Dunque, la chiamano trattativa ma è un mercato che porta dritto dritto al populismo leghistasalviniano e grillinopentastellato che non coinvolge il popolo italiano in programmi veri di governance, ma solo in squallide lotte per occupare  seggioloni, seggiole, strapuntini di potere nella giungla del feticcio potere istituzionale. Così, la testa d’ariete di Verdini (grossa di fatto e di intrallazzo) umma umma si intravede con i riccioli lunghi ma scarsi di Taddei; la sempre smagliante Maria Elena svolazzante tra i banchi con una manina che si copre la bocca e con l’altra comunica con il cellulare e  svolge il ruolo di gran maggiordomo per coloro che chiedono di essere ammessi alla corte del giovane toscano, nella cui dependance della reggia sopravvive la ruota di scorta  degli  alfaniani delusi dal poco bottino che l’Angelino pare possa loro assicurare.

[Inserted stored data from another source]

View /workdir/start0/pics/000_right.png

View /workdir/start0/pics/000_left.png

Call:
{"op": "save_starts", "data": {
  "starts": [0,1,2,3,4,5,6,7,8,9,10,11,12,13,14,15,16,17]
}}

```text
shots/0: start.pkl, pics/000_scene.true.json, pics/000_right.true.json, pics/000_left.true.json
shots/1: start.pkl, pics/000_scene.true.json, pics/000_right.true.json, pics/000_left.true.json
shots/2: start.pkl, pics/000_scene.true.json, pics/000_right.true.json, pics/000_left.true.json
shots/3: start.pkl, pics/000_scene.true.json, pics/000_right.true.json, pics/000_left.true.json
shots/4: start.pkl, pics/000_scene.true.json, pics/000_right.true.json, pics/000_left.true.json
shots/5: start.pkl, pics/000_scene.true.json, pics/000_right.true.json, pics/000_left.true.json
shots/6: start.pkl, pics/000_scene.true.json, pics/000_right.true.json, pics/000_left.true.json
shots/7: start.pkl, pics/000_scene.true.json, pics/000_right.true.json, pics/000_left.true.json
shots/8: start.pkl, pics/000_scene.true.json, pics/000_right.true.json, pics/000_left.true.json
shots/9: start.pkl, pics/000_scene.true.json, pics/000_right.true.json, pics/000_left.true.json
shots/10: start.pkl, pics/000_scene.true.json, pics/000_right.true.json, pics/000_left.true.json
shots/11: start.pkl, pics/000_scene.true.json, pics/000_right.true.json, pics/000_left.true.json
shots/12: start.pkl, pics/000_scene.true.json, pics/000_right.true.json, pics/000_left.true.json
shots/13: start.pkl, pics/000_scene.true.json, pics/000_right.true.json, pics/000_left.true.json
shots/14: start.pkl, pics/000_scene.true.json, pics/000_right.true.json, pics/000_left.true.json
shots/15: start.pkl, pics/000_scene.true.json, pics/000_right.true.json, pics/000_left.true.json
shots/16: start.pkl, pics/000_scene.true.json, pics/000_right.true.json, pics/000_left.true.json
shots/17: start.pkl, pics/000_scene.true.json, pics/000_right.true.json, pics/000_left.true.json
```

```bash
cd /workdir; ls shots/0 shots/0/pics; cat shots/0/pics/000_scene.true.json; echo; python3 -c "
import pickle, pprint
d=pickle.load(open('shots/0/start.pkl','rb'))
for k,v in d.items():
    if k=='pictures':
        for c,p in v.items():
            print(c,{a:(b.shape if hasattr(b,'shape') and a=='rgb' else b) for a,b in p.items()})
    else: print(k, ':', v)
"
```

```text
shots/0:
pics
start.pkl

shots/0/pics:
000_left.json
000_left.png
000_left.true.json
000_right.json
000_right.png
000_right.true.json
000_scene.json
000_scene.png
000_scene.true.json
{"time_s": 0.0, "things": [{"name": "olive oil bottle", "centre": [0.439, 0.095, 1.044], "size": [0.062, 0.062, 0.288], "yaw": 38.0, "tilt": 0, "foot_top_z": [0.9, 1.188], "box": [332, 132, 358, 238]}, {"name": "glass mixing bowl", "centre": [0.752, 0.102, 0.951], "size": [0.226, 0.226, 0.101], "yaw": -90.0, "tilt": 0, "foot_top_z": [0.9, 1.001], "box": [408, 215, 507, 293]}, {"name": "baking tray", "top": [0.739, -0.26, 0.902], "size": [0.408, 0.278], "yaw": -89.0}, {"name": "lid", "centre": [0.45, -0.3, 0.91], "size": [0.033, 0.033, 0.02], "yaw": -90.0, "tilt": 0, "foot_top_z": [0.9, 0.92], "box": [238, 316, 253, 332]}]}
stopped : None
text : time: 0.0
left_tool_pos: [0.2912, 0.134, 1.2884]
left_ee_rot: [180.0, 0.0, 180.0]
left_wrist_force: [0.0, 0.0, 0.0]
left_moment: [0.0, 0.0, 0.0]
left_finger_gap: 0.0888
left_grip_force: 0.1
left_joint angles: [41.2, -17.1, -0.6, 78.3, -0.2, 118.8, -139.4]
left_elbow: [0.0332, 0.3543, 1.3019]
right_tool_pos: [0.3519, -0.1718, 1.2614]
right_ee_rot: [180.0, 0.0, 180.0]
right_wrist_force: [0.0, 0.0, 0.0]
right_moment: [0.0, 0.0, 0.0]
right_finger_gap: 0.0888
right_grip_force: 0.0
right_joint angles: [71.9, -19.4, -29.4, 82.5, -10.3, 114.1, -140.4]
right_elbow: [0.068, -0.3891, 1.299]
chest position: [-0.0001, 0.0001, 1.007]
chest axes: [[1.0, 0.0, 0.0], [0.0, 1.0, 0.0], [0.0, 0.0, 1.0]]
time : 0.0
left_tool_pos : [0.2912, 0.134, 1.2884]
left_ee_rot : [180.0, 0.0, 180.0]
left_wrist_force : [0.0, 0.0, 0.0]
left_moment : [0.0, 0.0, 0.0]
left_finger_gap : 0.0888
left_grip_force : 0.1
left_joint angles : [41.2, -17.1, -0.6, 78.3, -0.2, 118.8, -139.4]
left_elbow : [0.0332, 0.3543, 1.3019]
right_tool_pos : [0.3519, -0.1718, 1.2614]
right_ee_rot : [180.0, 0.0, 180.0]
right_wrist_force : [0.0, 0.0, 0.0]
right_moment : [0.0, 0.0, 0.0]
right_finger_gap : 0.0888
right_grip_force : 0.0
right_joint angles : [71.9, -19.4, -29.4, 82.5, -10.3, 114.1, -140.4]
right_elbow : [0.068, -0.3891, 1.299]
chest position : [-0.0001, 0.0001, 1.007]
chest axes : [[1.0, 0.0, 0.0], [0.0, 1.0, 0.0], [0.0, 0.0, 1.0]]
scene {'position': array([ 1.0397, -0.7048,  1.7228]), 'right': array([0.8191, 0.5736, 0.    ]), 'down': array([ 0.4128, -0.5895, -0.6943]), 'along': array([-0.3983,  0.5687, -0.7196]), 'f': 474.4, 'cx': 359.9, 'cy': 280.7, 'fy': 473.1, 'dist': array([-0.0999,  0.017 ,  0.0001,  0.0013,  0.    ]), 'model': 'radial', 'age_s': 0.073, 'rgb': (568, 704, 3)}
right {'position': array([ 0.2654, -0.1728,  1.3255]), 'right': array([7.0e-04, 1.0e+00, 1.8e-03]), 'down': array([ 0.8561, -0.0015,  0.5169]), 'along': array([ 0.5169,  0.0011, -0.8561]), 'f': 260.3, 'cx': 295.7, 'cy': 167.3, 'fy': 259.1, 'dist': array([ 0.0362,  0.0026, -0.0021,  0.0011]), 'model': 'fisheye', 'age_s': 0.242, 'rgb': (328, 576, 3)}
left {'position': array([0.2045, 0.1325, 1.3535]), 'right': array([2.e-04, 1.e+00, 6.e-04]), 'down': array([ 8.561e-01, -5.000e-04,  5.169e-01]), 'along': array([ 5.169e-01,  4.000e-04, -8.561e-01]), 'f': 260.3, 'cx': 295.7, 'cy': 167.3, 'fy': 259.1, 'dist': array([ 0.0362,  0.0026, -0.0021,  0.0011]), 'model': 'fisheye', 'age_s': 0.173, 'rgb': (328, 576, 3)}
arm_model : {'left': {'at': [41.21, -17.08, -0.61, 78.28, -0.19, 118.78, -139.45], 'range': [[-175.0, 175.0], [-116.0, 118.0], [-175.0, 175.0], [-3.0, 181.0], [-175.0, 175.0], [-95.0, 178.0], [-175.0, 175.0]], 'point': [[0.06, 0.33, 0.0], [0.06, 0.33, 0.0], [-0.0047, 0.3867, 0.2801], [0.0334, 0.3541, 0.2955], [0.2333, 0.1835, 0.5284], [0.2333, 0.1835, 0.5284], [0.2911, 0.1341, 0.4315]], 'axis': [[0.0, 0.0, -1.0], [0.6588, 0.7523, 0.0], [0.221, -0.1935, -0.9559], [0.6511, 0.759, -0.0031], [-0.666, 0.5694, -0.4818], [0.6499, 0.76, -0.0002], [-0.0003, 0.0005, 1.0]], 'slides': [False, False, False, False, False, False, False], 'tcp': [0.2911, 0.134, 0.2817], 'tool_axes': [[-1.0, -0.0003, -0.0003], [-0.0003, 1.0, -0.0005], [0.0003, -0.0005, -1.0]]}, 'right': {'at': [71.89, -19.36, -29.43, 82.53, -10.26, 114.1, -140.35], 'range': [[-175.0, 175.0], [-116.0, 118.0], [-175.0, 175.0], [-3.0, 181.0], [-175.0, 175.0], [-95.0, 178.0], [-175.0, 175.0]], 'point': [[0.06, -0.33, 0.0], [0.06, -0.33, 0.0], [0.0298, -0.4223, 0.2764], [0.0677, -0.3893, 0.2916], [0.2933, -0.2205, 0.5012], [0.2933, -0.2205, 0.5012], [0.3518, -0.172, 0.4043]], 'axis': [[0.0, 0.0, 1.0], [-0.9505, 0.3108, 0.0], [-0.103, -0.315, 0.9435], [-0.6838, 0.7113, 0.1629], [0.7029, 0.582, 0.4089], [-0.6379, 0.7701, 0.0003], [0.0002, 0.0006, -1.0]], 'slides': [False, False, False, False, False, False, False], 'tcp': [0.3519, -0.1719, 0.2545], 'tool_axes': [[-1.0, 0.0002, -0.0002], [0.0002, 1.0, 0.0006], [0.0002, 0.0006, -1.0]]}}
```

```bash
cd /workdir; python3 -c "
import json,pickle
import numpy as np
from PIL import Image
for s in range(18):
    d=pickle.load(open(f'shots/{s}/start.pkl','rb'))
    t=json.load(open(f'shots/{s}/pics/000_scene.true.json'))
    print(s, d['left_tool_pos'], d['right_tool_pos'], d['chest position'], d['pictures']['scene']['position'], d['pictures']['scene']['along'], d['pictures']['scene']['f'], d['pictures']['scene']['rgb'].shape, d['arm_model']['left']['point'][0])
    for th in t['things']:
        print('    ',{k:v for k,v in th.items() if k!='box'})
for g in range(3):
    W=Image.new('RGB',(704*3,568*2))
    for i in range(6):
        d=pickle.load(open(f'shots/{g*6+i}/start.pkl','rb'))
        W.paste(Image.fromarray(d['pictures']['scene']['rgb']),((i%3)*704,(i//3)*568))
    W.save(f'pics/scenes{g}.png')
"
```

Poi ci sono i diessini della minoranza che continuano ad esistere con l’antirenzismo così come fecero con l’antiberlusconismo senza nessuna buona idea alternativa allo scempio che è in atto in un percorso riformatore che fa acqua da tutte le parti. I fozaitalianisti sono quasi teneri: Renato Brunetta, che rimane sempre un ottimo economista, porta avanti una battaglia quotidiana e molto solitaria dalle pagine on line del Mattinale con il controcanto di un Romani poco esperto ma tanto  glamour che continua a promettere la guerra  senza esercito. E intanto la soluzione è quella di far sentire la nostra voce e neanche tanto timidamente: aboliamolo questo Senato fantoccio perché vero è che non  siamo uno stato federale e dunque basta e avanza la Conferenza  Stato/Regioni e Anci  sopravvissuti alla non riforma:  di un’altra camera inconcludente e spendacciona non ne abbiamo proprio bisogno. Abbiamo invece bisogno, questo sì, di una classe dirigente che sappia potenziare il motore dell’economia e dello sviluppo con sostanziali tagli di spesa poiché i problemi nostri continuano ad essere (e gravi) il numero dei lavoratori e lavoratrici  tragicamente basso,un crollo degli investimenti del reddito nazionale dal 22% al 16%.

La Germania pretende, e non ha torto, lo slittamento automatico dei rimborsi dei titoli di Stato agli investitori se un Governo chiede il Fondo salva Stati nonché procedure fallimentari per i governi in debito dell’area euro. Per il nostro Paese con un debito italiano già molto appesantito dagli interessi non basterebbe più l’aiuto della Bce. Il Senato va rottamato, la boccata di ossigeno della Bce va valorizzata e usata come una leva straordinaria che ora o mai più ci ridà fiato e prospettiva.